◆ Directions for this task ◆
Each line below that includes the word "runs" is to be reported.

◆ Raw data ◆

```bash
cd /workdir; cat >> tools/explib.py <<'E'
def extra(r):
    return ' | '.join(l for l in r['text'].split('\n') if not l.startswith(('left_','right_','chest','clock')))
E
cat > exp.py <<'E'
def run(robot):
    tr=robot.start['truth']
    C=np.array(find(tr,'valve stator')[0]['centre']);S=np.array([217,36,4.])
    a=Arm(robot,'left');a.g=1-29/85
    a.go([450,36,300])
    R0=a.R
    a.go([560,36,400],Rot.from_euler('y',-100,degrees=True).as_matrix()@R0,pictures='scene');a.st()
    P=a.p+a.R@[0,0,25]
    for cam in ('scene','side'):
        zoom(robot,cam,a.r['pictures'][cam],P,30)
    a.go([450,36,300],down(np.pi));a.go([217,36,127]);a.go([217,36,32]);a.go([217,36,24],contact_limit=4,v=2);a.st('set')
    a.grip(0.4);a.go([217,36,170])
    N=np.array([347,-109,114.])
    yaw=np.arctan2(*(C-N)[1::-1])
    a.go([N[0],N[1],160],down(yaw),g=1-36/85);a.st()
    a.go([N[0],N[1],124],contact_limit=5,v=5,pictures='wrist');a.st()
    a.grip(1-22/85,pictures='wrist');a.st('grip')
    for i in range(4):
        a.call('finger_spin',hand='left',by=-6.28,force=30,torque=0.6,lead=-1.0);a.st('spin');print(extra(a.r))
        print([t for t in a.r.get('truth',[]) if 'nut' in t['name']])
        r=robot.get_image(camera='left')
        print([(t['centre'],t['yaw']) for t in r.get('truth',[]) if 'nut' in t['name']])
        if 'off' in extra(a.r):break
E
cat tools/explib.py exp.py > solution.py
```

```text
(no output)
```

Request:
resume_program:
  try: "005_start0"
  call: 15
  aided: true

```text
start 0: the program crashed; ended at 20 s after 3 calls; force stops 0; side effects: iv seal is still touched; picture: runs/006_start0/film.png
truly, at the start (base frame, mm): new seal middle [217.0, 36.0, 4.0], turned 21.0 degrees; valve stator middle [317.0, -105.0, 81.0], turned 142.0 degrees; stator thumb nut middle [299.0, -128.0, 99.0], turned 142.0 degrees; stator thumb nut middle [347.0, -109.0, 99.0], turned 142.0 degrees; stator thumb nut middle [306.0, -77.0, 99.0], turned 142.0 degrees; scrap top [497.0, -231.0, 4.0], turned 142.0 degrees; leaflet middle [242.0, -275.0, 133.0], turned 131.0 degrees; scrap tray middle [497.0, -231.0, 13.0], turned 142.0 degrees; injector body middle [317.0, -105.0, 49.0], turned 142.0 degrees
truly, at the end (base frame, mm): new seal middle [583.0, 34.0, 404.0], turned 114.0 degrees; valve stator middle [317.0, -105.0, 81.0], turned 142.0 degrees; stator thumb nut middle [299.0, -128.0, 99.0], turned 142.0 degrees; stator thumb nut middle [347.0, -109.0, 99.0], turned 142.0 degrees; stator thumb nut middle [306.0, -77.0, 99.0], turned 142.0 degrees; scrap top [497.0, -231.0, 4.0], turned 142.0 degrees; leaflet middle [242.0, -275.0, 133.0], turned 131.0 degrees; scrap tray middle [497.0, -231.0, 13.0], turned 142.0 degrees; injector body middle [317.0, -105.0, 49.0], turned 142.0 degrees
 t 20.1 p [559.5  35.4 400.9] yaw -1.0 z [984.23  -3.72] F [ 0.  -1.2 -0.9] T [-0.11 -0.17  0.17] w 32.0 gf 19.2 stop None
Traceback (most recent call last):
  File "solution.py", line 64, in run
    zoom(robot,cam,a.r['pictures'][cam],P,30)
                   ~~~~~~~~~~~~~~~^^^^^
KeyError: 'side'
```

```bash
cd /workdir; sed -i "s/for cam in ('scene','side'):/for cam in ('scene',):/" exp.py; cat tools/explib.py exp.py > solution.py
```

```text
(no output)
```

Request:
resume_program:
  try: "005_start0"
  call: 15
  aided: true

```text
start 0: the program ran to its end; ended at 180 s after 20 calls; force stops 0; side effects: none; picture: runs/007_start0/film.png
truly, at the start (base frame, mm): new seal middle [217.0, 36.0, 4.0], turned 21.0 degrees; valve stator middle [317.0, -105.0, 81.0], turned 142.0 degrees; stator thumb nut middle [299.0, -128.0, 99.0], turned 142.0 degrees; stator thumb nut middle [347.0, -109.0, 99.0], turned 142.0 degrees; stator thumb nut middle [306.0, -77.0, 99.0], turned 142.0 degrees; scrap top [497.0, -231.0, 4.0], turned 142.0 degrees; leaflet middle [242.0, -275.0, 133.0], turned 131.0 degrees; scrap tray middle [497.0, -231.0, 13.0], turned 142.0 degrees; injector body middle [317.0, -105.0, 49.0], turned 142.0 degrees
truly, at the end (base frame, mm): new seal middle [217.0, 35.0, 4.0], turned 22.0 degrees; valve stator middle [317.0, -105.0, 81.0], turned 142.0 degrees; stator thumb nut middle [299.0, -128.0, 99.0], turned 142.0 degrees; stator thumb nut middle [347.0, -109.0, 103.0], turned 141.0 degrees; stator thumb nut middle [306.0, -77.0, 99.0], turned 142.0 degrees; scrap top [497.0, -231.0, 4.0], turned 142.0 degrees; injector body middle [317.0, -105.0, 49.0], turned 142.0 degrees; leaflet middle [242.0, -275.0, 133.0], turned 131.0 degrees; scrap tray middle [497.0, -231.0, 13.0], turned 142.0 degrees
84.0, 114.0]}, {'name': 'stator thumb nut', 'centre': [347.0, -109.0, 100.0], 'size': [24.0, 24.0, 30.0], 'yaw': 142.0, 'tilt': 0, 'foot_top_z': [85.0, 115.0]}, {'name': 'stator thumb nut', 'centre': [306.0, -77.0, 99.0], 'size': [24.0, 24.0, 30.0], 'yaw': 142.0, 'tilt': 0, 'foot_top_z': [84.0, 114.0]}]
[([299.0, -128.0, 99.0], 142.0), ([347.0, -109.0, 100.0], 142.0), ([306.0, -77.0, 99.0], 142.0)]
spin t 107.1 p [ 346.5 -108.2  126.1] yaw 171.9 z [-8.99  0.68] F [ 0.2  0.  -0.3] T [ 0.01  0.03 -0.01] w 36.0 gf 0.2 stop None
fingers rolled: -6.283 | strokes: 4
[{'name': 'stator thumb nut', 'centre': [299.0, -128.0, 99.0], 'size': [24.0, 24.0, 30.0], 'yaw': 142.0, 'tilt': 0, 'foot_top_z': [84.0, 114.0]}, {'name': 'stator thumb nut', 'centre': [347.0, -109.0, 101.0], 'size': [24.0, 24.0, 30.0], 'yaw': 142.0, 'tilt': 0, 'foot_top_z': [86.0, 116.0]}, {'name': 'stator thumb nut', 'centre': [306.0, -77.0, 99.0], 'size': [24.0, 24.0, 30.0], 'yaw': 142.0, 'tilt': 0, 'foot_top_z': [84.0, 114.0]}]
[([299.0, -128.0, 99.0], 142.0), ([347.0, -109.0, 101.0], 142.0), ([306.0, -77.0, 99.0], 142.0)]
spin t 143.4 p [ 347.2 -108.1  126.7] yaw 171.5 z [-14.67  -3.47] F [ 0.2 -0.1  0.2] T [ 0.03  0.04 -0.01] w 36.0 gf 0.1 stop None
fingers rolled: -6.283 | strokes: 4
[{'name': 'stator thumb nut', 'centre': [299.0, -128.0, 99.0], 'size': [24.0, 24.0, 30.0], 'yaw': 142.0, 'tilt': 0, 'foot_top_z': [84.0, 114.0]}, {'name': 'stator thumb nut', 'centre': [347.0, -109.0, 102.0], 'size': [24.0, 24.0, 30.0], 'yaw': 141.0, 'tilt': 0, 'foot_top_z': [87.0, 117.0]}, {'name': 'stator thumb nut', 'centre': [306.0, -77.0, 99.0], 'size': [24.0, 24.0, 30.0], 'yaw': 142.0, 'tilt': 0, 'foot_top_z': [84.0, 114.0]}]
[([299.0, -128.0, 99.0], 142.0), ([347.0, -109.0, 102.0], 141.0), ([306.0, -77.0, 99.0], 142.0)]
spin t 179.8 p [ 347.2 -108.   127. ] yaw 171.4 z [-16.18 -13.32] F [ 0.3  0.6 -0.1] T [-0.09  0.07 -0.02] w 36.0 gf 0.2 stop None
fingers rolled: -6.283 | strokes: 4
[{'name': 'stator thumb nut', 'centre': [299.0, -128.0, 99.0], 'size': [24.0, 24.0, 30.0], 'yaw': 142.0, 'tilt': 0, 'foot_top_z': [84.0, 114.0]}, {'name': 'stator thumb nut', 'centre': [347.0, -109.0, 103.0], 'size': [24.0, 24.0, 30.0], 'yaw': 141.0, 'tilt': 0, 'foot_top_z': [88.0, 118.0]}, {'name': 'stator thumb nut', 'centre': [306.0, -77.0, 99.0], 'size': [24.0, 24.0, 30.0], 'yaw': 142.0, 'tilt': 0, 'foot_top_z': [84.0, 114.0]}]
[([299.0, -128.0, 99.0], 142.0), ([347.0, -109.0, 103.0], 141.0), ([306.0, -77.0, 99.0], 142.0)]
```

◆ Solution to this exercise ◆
start 0: the program crashed; ended at 20 s after 3 calls; force stops 0; side effects: iv seal is still touched; picture: runs/006_start0/film.png
start 0: the program ran to its end; ended at 180 s after 20 calls; force stops 0; side effects: none; picture: runs/007_start0/film.png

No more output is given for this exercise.